Mientras abajo, en la playa, los bañistas lo pasan “bomba”, la calle San Telmo, moderna y marinera arteria urbana del Puerto de la Cruz, se ve concurridísima de gentes de distintas procedencias y condición social, que van y vienen, entrando y saliendo de los muchos comercios que la conforman, si bien y siempre con sus prisas habituales por razones obvias; no dejan de mirar hacia abajo, ni disimulan sus desconsuelos por no estar ahí, gozando de esa bella y popular ribera, tan acogedora, que le da al entorno tal semblanza de romanticismo y ternura, que, en la mirada de buena parte de tantos transeúntes se asoma una mezcla de emoción y envidia de tan placentera contemplación que convoca decididamente a participar de ese ambiente. A mí siempre me cautivó. Cuando joven, acostumbraba a contemplar ese bello lugar con desmedida nostalgia; miraba al mar con cierto recelo, pues me atraía considerablemente y a la vez respetaba su silencio cuando estaba en calma, con sus suaves marejadillas que sigilosas llegaban a las orillas, tanto de la arena como de los basálticos acantilados y riscos de los estáticos bajíos... Cuando la mar rugía, golpeando la muralla, también sentía ese incondicional respeto, pero en mi fuero interno sentía una extraña sensación de ira que me hacía cómplice del natural arrebato de las olas; en la mar veía reflejado mi espíritu y por eso le entendía. Largas horas contemplándola viví, ajeno a todo cuanto me rodeaba y en ella buscaba evadirme de mi propia confusión, que son las dudas de esa tierna edad. Del porqué de las cosas que van sucediendo en la vida... Era pues, un lugar especial para mí, lo confieso sin rubor alguno. Allí, desde la calle, mirando al mar, oí la voz de mi destino, cuando me llamaba con insistencia; y no descansé hasta cruzar el “charco”.
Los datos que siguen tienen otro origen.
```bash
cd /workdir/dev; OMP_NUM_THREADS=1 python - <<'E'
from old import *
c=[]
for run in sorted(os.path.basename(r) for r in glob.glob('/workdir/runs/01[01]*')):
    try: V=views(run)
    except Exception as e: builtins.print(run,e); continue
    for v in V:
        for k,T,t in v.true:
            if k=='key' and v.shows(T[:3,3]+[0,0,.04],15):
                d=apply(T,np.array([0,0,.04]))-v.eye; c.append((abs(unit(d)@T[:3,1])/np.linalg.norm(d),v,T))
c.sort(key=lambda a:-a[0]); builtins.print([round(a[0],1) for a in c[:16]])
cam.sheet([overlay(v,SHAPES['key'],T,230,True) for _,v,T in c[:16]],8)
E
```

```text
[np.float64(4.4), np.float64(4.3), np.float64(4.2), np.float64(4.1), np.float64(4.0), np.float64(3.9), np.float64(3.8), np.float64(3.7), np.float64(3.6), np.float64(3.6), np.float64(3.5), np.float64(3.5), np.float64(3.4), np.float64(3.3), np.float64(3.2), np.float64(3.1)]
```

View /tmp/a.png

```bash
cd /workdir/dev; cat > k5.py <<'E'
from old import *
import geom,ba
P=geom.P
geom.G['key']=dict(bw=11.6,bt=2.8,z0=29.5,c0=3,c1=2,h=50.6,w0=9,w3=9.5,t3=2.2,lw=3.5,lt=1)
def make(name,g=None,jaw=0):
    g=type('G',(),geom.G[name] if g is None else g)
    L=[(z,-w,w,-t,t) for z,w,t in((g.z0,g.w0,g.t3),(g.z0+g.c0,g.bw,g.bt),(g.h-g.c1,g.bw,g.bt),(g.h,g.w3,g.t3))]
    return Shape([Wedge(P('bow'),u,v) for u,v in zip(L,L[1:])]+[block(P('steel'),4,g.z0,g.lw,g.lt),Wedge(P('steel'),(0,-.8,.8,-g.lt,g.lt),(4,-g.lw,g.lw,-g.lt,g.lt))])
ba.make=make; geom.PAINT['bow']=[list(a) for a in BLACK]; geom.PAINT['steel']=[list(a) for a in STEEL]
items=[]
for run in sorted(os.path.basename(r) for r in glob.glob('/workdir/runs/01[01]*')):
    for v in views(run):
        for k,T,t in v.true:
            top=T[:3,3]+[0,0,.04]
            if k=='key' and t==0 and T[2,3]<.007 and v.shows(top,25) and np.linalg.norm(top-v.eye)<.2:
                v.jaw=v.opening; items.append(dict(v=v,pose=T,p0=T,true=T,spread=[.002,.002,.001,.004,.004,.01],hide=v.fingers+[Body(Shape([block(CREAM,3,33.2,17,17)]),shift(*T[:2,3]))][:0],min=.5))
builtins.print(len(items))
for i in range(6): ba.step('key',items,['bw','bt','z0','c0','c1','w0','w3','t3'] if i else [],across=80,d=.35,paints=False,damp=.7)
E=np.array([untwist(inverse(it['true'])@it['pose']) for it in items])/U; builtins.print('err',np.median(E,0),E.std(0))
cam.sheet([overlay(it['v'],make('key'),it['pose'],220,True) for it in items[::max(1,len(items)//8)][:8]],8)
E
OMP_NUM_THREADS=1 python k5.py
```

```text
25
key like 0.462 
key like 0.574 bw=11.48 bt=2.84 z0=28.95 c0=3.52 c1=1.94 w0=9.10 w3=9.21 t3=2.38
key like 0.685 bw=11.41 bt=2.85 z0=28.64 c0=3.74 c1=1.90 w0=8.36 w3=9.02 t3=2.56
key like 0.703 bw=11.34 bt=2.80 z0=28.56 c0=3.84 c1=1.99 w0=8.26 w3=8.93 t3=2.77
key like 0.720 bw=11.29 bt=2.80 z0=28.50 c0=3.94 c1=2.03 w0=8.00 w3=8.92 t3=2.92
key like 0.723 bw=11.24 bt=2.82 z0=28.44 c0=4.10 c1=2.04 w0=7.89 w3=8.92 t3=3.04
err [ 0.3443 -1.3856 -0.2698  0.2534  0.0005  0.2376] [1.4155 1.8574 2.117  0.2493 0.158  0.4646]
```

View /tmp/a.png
En sus profundas oquedades intuía su silencio más profundo, como si abajo hubiera un atractivo mundo de ensueños... Viendo los colores marinos del subsuelo, adivinaba senderos de márgenes distintos a los habituales y sin fronteras que detener pudieran a mis pasos; entonces buscaba entender el final de un presente tedioso que me aburría, sin horizontes... Quería rehacer un sueño roto que, desde la infancia se había quebrado cual ánfora rota en mil pedazos. Entonces yo luchaba por restaurar el encanto perdido de mi inocente adolescencia, quería, al sentirme hombre, trasponer los umbrales que me condujeran, sin dilación alguna, algún lugar estable y seguro. Llegué a América, concretamente a Venezuela, país que me dio el temple que necesitaba para sentirme mejor. Allí se forjó mi espíritu y estando allá siempre recordaba al blanco muro de la calle San Telmo, cuando apoyado en él, tantas noches, bajo los claros de luna, con mareas altas o bajas y siempre en el silencio de la noche oía voces que llegaban de allende, quién sabe de dónde, invitándome a serenar mi espíritu. Me ofrecía la ruta de otros navegantes que se fueron y muchos de ellos hallaron lo que buscaban.

San Telmo y todo su bello entorno, es seguramente el lugar más apetecible, antes, hoy y lo será siempre, para soñar despierto, para vivir soñando la paz y el sosiego del descanso, recuperando la ilusión perdida de algunos y la libertad de otros en el contexto espiritual y eso ayuda a vivir más tiempo y enseña a sonreír como lo estáis haciendo.